Sometimes when dealing with performance metrics, there are contradictory signals. For instance, although both are desirable, it is common for efficiency and efficacy to be in opposition. An agent in a call centre can handle lots of calls while at the same time getting few sales; this is especially true if the agent’s main objective is to do lots of calls. This is a highly efficient person albeit unsuccessful in terms of expanding the business. Conversely, another agent by spending a greater amount of time per call might get more sales; this will be the case if the agent’s objective is to gain sales. This person is effective although not necessarily as efficient. This is a straightforward case. In real life, an organization might have the metrics but an incomplete understanding of the dynamics. I recommend the use of an operational simulation to emulate the company’s key operations in terms of its metrics.
Below I present some simulated data from a retailer I invented called “Paranormal-R-Us.” (I apologize if such a retailer exists in real life.) This retailer keeps track of two metrics: 1) the number of people entering the store; and 2) the number of greetings. Each sales associate is required to approach shoppers to say the following: “Greetings, Earthling! Can I offer you a guided tour of our facilities?” Clients seem to prefer being individually led through the store (perhaps for greater privacy) – so they can pose paranormal-type questions and to make purchases. Just recently, somebody bought 8 ounces of cured Yeti meat and half a dozen incisors ostensibly from incubi that inhabit remote islands in the Pacific.
The proprietor, upon seeing the chart below, is shocked by the decline in greetings even as the number of shoppers rises. Although business seems to be doing well, the store is missing out on potential sales.
The analyst for the store points out using the chart below that more customers have been going for a tour of the facilities. Tours takes about 30 minutes; they typically result in the sale of big-ticket items. If all of the greeters are busy giving tours, nobody would be available to greet new visitors to the store. Paranormal-R-Us seems to be a victim of its success.
If we set aside the particulars of the storyline, even if the owner accepts the analyst’s explanation to some extent, there remains a serious management concern. If greeters fail to greet, they are not doing what they are paid to do.
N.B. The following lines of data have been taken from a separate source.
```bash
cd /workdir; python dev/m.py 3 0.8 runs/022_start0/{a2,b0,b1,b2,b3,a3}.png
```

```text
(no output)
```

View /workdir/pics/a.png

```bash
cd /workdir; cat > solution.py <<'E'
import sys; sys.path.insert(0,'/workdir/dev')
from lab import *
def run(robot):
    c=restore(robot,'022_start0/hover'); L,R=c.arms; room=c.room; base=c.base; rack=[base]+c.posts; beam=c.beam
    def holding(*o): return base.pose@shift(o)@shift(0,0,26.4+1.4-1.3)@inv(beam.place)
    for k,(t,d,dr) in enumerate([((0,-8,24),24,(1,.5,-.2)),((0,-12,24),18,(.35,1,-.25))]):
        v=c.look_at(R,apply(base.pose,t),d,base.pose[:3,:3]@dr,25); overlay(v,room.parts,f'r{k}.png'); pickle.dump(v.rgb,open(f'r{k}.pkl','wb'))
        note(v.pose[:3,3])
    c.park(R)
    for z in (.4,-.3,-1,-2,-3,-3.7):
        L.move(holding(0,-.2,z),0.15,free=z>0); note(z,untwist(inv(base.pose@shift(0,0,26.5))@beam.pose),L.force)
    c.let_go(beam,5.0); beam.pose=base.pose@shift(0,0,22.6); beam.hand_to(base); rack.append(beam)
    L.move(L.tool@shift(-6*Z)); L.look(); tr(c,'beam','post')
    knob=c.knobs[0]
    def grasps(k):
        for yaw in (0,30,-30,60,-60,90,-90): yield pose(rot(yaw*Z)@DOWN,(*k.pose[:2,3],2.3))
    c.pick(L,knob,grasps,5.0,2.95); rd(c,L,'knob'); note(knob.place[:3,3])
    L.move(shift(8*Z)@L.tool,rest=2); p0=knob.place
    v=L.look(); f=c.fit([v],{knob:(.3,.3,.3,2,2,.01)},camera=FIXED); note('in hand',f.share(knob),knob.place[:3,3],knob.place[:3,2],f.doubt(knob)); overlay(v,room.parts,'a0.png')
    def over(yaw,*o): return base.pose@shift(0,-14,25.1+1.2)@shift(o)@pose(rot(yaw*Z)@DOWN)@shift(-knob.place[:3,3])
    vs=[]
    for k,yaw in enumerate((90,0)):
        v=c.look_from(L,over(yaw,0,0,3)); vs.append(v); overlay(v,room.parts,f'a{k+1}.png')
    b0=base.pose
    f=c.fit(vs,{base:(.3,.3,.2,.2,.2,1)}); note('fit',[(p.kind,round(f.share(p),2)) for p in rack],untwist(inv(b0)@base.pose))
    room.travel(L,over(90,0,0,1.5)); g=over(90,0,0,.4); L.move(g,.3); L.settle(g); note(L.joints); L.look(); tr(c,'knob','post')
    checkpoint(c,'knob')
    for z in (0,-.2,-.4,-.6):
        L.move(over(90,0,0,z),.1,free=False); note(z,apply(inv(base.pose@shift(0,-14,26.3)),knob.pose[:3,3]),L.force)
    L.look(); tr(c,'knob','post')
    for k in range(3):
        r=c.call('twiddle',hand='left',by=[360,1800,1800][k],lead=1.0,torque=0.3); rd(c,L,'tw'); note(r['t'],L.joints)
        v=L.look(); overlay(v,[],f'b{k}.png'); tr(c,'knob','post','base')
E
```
The owner who likewise has access to the database fed by the data-loggers points out: although idling time has declined a lot since the store opened, actually there is more than 400 minutes of idle time. Sales associates are literally sometimes just waiting for customers. It is necessary to “convince” the owner that the metrics show a need to hire more employees. She refuses to hire more workers just to see idle times increase! There is a need in this case not so much to win an argument but rather substantiate the dynamics between metrics. It is the kind of situation where an operational simulation can provide useful reference points.
I create an operational simulation whenever I want to mimic the real-life behaviours of an operation. I break the simulation into two components: 1) the operating cycle which covers production for a single day of operations; 2) and the main simulation control which invokes the cycle many times usually with some kind of changing variable. The part that generates the output is associated with the main simulation control. The output stream should therefore be global rather than limited to the individual cycles. I personally feel that simulations are easier to perform using a language that doesn’t follow the code in a fully linear flow – the way various versions of BASIC once did. Similarly, a person should not try to create a simulation by thinking in a fully linear manner – although I certainly appreciate the allure of being linear sometimes. Linearity is a limitation when there are loops and cyclical invocations galore.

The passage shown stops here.